Breakfast Dale End Loggia Grasmere Lake District

A trio of ducks pootle past, a female and two males. It will soon be time for ducklings. Easter is just around the corner and there’s a feeling of anticipation in the air. The trees are budding and spring flowers are peeking out. I lie back and enjoy the luxury of simply ‘being in the moment’ … My reverie is interrupted by loud barking. Two dogs are having a chat, their owners idling beside the water. Eventually one of them is dragged off to continue their walk and peace returns.

Dogs beside Grasmere lake, Cumbria - photo zoe dawes

Dale End Loggia – Grasmere

I’d arrived at Dale End Loggia on Friday afternoon. I was immediately drawn to the view from the balcony. Neat lawns stretched down in front of the building, a converted cow byre. I could see all along the lake. To the left, the village and Helm Crag, known locally as ‘The Lion and the Lamb’ due to the craggy rock formation on the top of the hill. Mountains surround the area and opposite Dove Cottage and the Wordsworth Trust lie waiting for visitors from around the world. I can just make out the Coffin Route, a delightful and easy walk from Grasmere to Rydal, above the hotel. Grasmere Island, recently acquired by the National Trust, floats in the middle of the lake. Whatever the weather, this is beautiful, relaxing place to stay and I love it.

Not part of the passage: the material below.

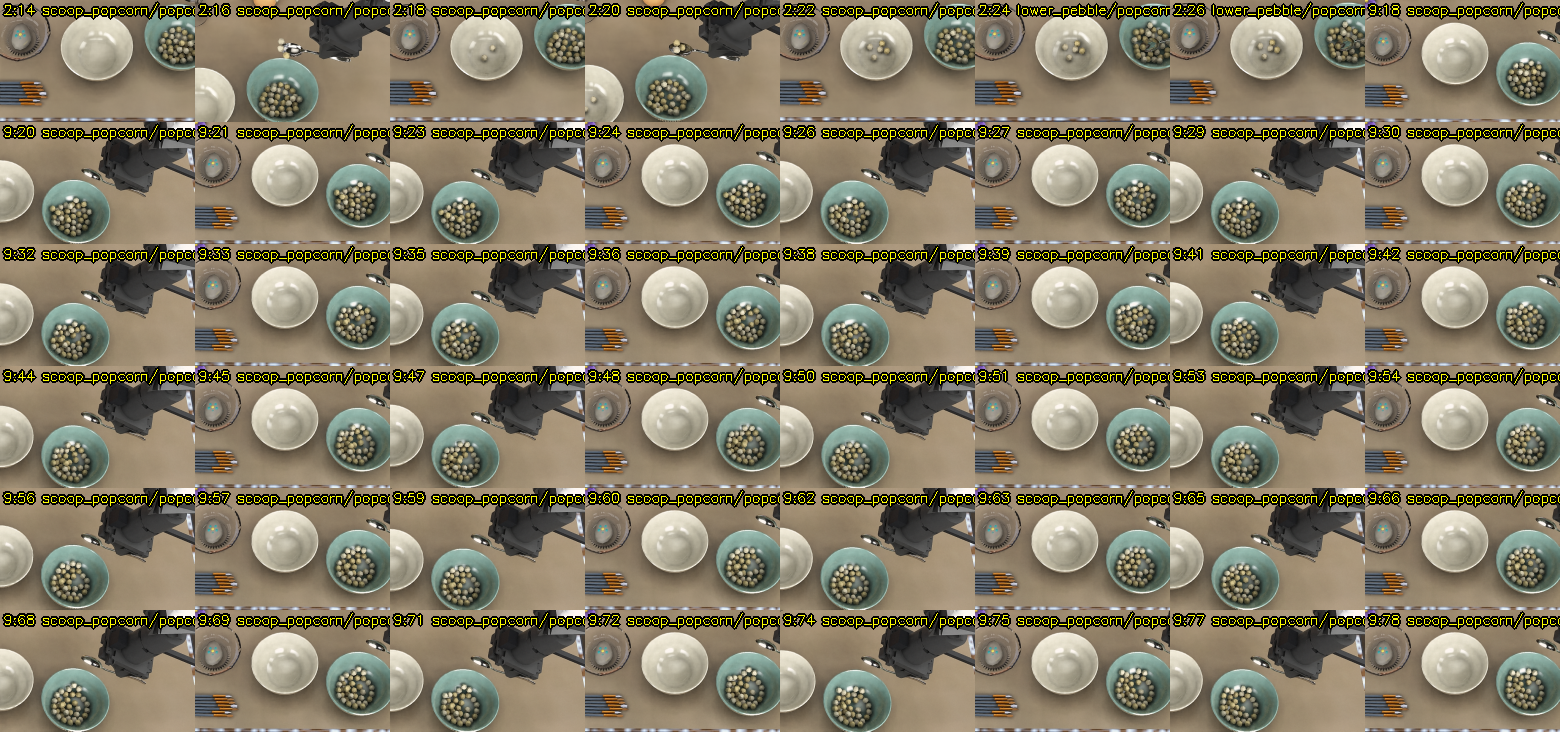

View of Grasmere from Dale End Loggia, Lake District

Grasmere from Dale End Loggia

Dale End Loggia is ideal accommodation for a couple wanting a romantic break or a solo traveller looking for a base from which to explore the southern Lake District. Or a busy travel writer in need of an escape from the digital world and some inspiration for a book she’s been talking about writing for decades … The Good Life Cottage Company kindly offers me this l’al place to stay and I am in seventh heaven. Its open plan, L-shaped design is compact and well-equipped. There’s a kitchen with all mod-cons, seating in front of huge windows to enjoy the scenery outside, a small table for meals or work-station, big comfy double bed and bathroom with shower. A stream with a tiny bridge, runs through the charming sloping garden and there’s a picnic table for eating out and enjoying the view on warmer days . With walks from the front door and only five minute’s drive to Grasmere village, it’s got everything you need for a Lake District holiday.

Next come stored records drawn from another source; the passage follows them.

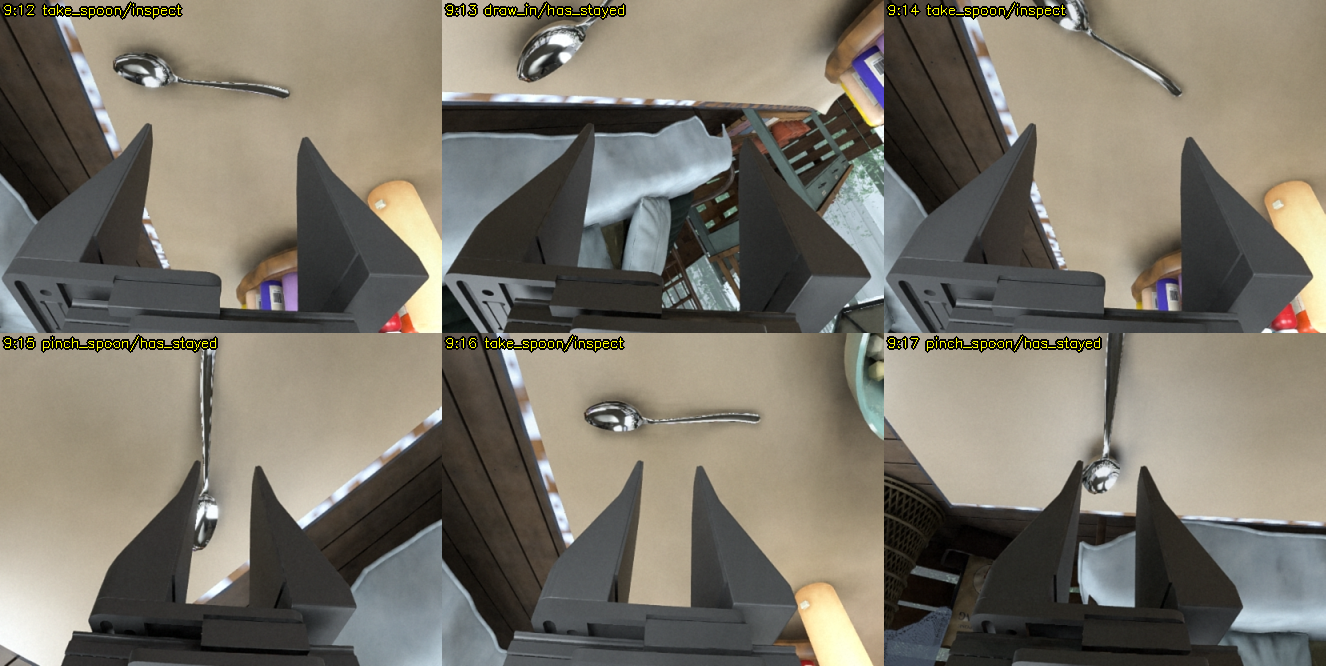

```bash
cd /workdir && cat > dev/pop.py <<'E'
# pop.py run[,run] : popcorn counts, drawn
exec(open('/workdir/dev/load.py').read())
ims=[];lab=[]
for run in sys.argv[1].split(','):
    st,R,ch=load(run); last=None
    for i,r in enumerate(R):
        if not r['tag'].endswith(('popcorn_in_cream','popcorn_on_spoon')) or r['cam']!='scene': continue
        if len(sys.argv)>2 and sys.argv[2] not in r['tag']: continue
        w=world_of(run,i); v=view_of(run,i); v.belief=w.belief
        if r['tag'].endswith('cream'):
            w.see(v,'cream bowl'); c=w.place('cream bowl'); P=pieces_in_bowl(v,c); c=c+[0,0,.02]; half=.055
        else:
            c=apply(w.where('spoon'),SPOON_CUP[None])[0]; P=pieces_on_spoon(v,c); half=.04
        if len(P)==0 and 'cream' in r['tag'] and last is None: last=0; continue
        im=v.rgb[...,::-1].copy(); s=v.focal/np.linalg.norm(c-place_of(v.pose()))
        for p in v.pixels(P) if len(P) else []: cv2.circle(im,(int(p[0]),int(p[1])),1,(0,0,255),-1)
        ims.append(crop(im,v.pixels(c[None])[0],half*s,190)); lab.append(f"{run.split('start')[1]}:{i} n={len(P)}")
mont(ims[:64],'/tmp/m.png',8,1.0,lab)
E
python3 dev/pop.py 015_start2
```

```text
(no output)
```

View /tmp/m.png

Dale End Loggia and garden overlooking Grasmere - image zoe dawes

Dale End Loggia and garden

During this weekend I visit the Wordsworth Daffodil Garden, which is just coming into bloom beside Wordsworth’s family graves and stock up on Grasmere Gingerbread. I pop into the Herdy Shop and the Heaton Cooper Gallery and but sadly too late to have a slice of lemon meringue pie in Baldry’s, one of my favourite tea rooms in the Lake District. I buy a prawn paella from the Co-op to have on Friday evening with a bottle of appropriately named ‘Quirky Bird’ wine kindly left by Natalie, manager of The Good Life Cottage Company. On Saturday night I drive to Zeffirelli’s Cinema in Ambleside to see a film and get some excellent fish and chips from The Walnut Fish Bar.

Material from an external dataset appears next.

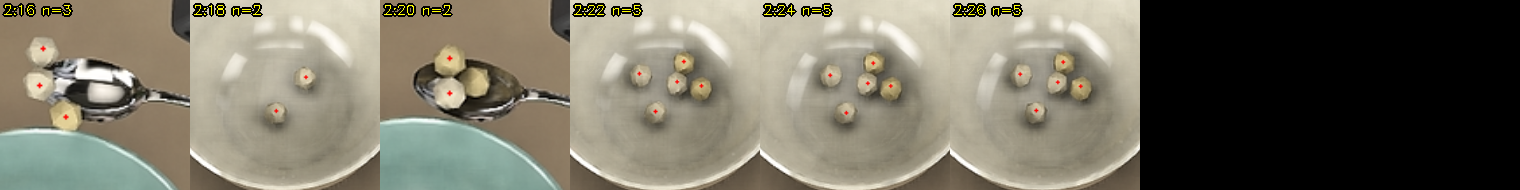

Grasmere and Ambleside Lake District

On Sunday morning I will try to write, for that is what I’ve come here for. I’ll be totally relaxed and have no excuse for this area has most definitely inspired me. But the lake will call and, after a desultory hour tapping away at laptop, I’ll give up and go outside. I will take one last walk around the garden, admiring the daffodils flowering beneath a budding tree. A wood pigeon will coo gently above me and a group of children will romp along the lake path on their way back to the village. I will slowly pack up my bags, check the doors and windows are locked and reluctantly say farewell to my weekend retreat. I will go down the hill to Faeryland Tea Garden for one of their legendary scones and sit by the lake in the cool spring morning, remembering all the ways I have enjoyed this weekend.

Faeryland tea and scones beside Grasmere Lake District - photo zoe dawes

Faeryland tea and scone

But that is all to come. For now I am still enjoying sitting here on the bench, listening to the water cascading over the rocks into the River Rothay as it makes its way towards Rydal Water. For this moment in time all is right with the world in this special place amidst the hills of Cumbria …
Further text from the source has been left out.